June 30, 2004

Random thoughts

Rock stars today fulfill the role once held by painters (Van Gogh, Caravaggio), composers (Mozart, Tchaikovsky), writers (Hemingway), and poets (Shelley, Eliot, etc. etc. etc. etc.) as our society's headcases-in-chief. I don't entirely buy the argument that this is because we don't care about those occupations anymore -- there just have been no real cultural celebrities from those fields since the early part of the last century. Most painters today are either obscure or pure, empty craftsmanship (Thomas Kinkade, for example). No poet has really caught the public's attention in a very long time -- was Dylan Thomas the last? But, then, Caravaggio and Van Gogh... these people were not celebrities of THEIR time, but were only really discovered and popularized many years after their deaths. It probably helps that rock has such a high death rate. Nothing makes you more appealing to history than a fast and tragic end. Hey hey, my my.
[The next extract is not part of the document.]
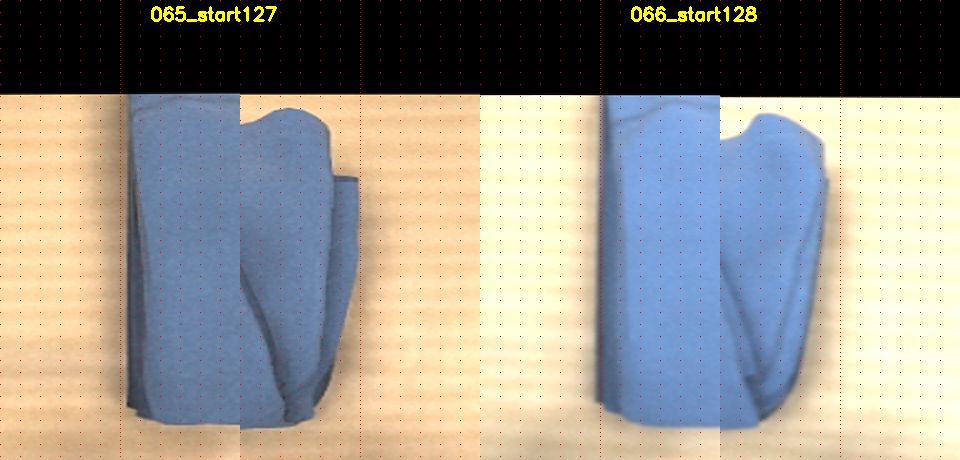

Human life is a Fourier series, created by the superposition of endless cycles of this sort: birth, growth, age, death. I, ferinstance, was born into consciousness this morning, grew into awareness at the peak of the day, sunk into exhuastion, and will very soon return to the little death of unconsciousmess. I was born in Dearborn years ago, grew up, will eventually hit the downward slope (let's hope it isn't yet.) Etc. I blame this iterative thinking on my day job.

June 29, 2004

Judiciary remembers the "independent" part. Film at 11.

So. Uh.

Antonin Scalia writes a dissent in the Hamdi case thwacking the Administration for its (admittedly ridiculous) claim to unrestrained control over the lives, liberty, and property of enemy combatants. And, um, the only person with the balls to sign on is John Paul Stevens, who usually has Scalia at his throat.

The world's gone mad.

To make matters more absurd, Justice Clarence Thomas, never known for being open-minded, concurred with the majority opinion in the recent "internet porn" decision. Said majority opinion was written by Kennedy and concurred with by Stevens, Souter, and Ginsburg. Dissenting were Rehnquist, Scalia, O'Connor,... and Stephen Breyer.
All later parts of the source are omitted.